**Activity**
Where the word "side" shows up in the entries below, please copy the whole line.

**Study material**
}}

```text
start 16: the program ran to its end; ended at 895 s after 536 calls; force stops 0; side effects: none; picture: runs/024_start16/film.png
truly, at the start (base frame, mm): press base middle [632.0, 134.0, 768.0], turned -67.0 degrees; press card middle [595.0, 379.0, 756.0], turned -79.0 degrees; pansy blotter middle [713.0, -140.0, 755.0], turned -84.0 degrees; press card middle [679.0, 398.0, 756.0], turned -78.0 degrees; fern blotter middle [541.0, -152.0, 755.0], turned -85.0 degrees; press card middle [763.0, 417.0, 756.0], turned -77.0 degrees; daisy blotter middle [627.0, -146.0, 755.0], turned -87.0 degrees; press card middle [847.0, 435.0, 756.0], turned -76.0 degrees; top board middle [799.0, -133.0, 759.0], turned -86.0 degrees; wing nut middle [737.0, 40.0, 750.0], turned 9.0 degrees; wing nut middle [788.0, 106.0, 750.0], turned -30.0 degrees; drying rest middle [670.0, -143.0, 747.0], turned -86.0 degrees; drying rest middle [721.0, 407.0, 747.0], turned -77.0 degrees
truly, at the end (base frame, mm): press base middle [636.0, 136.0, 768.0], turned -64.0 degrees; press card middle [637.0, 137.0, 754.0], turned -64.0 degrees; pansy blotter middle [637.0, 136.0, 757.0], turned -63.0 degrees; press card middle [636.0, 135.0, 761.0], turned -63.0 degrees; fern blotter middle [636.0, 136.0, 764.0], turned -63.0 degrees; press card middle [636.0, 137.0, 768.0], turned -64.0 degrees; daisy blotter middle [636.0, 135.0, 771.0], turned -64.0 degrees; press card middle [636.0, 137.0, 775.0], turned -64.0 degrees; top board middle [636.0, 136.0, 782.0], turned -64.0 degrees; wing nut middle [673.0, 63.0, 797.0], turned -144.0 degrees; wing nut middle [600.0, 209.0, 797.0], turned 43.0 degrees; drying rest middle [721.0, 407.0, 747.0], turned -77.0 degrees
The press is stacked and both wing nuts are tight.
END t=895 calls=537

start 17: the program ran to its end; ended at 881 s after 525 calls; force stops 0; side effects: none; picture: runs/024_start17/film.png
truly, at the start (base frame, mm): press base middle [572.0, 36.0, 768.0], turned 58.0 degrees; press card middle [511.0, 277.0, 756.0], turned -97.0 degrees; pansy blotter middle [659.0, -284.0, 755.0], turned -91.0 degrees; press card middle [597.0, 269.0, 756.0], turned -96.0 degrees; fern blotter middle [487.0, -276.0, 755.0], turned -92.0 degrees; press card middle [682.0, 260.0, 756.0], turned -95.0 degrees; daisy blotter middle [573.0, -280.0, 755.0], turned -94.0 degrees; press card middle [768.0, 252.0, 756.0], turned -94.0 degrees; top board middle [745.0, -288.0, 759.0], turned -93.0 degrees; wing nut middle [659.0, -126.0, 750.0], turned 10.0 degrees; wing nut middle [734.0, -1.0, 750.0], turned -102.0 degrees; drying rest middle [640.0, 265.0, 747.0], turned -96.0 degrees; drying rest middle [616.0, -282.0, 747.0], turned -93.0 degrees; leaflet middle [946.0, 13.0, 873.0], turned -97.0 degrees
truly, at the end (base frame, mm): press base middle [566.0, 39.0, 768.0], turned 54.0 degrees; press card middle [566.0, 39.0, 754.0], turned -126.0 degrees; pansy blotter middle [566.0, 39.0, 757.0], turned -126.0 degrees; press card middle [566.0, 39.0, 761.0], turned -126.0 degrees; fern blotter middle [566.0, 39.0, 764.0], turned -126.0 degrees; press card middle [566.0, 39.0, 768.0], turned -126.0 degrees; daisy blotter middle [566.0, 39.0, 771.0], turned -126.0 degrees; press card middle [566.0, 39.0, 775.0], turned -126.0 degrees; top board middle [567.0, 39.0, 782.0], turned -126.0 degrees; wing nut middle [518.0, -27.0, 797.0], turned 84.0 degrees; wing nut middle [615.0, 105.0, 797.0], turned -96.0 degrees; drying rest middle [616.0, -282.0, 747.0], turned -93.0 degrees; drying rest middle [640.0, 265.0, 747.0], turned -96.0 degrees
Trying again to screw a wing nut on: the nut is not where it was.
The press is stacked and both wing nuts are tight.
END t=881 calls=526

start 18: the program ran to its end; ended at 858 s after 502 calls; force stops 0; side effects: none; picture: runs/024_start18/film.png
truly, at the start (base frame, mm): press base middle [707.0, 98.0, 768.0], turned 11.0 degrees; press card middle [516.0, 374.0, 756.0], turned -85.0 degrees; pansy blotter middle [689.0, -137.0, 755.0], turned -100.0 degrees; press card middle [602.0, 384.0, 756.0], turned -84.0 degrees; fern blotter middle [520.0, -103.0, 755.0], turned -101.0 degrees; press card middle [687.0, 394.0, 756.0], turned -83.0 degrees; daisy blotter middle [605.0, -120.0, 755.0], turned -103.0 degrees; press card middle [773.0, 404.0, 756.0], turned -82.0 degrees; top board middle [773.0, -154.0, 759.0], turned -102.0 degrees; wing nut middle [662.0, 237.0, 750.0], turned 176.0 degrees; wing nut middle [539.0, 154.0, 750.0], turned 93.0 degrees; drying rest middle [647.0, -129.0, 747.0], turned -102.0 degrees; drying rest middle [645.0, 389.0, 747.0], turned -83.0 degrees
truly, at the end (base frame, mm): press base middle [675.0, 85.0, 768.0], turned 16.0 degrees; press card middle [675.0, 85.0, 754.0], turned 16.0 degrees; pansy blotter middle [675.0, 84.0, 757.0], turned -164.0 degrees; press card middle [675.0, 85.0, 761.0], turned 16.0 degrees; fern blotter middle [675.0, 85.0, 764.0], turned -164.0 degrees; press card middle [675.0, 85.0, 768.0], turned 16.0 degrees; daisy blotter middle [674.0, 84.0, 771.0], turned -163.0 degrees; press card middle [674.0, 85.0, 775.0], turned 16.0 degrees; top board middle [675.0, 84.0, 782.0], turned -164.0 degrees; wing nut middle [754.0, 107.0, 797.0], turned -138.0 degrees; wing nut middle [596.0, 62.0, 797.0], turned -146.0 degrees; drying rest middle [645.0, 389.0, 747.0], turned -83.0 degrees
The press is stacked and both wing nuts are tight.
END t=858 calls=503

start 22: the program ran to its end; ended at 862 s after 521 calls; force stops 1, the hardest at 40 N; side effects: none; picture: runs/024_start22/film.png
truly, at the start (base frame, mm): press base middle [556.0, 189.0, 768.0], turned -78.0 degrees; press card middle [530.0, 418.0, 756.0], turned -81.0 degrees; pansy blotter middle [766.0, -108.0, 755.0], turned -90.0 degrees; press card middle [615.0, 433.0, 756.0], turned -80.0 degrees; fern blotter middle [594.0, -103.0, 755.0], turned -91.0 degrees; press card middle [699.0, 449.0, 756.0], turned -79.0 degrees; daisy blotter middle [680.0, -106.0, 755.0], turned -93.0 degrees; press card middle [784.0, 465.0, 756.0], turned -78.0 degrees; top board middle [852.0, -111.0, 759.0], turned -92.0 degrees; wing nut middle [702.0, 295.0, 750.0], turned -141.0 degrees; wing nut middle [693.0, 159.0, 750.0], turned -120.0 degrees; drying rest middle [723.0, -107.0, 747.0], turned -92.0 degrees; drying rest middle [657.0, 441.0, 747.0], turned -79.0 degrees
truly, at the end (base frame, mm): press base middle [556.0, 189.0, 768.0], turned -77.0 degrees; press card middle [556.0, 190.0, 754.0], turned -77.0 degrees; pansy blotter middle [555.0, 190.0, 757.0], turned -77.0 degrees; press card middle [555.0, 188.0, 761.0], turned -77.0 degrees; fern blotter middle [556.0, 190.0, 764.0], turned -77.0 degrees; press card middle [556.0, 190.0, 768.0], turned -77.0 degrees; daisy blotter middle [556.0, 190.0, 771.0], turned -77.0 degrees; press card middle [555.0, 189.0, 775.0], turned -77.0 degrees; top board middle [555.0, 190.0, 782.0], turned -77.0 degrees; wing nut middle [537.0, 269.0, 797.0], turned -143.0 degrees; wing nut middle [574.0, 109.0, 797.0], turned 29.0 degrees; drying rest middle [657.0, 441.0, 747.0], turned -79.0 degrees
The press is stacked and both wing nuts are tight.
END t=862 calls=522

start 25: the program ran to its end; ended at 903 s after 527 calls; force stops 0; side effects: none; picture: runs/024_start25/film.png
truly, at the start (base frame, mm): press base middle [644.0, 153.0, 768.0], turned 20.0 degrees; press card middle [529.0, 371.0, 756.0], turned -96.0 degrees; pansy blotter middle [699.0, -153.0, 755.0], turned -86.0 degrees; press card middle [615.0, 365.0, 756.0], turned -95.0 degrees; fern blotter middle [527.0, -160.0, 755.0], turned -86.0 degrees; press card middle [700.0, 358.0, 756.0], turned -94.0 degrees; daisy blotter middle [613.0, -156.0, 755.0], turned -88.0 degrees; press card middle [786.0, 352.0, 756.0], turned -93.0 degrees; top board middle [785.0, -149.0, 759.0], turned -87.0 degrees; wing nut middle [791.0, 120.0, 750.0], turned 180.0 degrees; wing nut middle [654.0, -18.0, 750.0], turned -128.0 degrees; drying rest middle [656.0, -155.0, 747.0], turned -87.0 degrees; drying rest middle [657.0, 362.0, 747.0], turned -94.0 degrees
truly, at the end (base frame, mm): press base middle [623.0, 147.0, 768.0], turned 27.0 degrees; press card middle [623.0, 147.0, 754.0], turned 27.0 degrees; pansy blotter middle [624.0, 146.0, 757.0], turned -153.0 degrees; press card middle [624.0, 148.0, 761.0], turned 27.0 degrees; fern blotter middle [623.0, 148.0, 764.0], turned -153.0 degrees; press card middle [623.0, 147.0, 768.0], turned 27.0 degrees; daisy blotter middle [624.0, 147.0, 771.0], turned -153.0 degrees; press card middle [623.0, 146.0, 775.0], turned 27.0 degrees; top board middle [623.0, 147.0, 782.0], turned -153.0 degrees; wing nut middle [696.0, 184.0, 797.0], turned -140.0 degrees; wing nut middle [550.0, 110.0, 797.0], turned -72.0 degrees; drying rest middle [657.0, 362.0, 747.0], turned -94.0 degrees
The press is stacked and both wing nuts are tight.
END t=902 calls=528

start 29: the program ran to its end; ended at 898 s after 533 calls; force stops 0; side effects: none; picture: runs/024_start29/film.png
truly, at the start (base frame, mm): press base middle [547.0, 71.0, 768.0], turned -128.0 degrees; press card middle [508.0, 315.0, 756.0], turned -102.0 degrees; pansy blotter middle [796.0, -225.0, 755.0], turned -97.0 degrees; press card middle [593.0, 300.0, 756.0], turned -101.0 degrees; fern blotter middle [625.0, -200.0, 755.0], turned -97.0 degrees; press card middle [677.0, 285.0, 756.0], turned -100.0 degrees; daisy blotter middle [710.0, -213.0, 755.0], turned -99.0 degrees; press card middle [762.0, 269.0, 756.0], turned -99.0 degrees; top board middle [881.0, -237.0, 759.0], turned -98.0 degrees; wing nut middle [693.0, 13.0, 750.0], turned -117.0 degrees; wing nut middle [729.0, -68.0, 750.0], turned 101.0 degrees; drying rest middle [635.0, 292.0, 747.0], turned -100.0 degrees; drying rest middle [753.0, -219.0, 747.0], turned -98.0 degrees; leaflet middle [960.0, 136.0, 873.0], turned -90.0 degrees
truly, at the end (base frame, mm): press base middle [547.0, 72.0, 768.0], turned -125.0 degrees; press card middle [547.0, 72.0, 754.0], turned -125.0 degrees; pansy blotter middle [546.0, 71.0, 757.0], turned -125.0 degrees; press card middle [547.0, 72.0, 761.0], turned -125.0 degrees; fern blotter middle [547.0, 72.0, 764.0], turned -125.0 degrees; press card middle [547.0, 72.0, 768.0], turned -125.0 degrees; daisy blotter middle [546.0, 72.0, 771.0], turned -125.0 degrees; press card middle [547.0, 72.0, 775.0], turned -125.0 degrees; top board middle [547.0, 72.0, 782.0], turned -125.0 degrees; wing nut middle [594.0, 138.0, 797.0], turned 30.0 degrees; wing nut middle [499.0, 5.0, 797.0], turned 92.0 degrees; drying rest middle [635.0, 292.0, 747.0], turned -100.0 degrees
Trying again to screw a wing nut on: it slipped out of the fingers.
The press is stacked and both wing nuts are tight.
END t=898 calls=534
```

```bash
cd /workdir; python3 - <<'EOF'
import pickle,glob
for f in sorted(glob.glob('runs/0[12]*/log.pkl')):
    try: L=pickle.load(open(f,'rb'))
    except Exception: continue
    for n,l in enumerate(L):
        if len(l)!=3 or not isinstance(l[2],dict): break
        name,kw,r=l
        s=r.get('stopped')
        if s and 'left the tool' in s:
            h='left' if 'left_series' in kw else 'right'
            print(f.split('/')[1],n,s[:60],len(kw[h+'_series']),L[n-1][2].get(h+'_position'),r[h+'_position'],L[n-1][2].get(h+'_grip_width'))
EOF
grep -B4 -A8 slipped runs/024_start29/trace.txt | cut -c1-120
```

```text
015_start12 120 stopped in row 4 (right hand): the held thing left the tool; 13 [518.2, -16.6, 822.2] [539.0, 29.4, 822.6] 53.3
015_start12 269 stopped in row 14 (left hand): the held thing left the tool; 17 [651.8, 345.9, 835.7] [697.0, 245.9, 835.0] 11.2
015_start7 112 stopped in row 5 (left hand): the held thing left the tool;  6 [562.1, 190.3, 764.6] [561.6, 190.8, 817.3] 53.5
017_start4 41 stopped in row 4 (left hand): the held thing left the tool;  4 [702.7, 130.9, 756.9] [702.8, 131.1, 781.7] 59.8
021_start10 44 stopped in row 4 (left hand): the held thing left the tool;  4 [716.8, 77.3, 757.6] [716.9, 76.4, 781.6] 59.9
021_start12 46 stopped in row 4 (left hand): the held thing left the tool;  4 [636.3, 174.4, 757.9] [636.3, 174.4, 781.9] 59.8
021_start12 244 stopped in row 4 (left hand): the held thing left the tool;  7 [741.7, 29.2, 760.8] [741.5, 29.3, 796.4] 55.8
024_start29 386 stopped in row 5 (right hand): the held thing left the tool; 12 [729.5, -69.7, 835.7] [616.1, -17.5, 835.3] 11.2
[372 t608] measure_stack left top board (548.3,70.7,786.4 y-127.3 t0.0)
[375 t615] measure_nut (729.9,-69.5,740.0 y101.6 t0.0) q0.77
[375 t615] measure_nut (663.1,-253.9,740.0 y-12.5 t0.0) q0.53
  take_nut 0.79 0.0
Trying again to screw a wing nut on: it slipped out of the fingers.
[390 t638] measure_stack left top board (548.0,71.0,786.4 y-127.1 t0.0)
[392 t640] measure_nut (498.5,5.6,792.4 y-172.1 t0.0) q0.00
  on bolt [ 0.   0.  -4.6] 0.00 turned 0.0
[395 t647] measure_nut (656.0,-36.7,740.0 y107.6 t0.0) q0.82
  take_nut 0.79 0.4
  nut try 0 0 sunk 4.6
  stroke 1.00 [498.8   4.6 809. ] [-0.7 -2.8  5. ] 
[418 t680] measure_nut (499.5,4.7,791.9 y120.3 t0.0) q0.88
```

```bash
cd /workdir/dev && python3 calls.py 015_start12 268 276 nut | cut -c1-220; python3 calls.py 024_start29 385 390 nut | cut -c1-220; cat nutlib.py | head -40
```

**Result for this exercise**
start 16: the program ran to its end; ended at 895 s after 536 calls; force stops 0; side effects: none; picture: runs/024_start16/film.png
start 17: the program ran to its end; ended at 881 s after 525 calls; force stops 0; side effects: none; picture: runs/024_start17/film.png
start 18: the program ran to its end; ended at 858 s after 502 calls; force stops 0; side effects: none; picture: runs/024_start18/film.png
start 22: the program ran to its end; ended at 862 s after 521 calls; force stops 1, the hardest at 40 N; side effects: none; picture: runs/024_start22/film.png
start 25: the program ran to its end; ended at 903 s after 527 calls; force stops 0; side effects: none; picture: runs/024_start25/film.png
start 29: the program ran to its end; ended at 898 s after 533 calls; force stops 0; side effects: none; picture: runs/024_start29/film.png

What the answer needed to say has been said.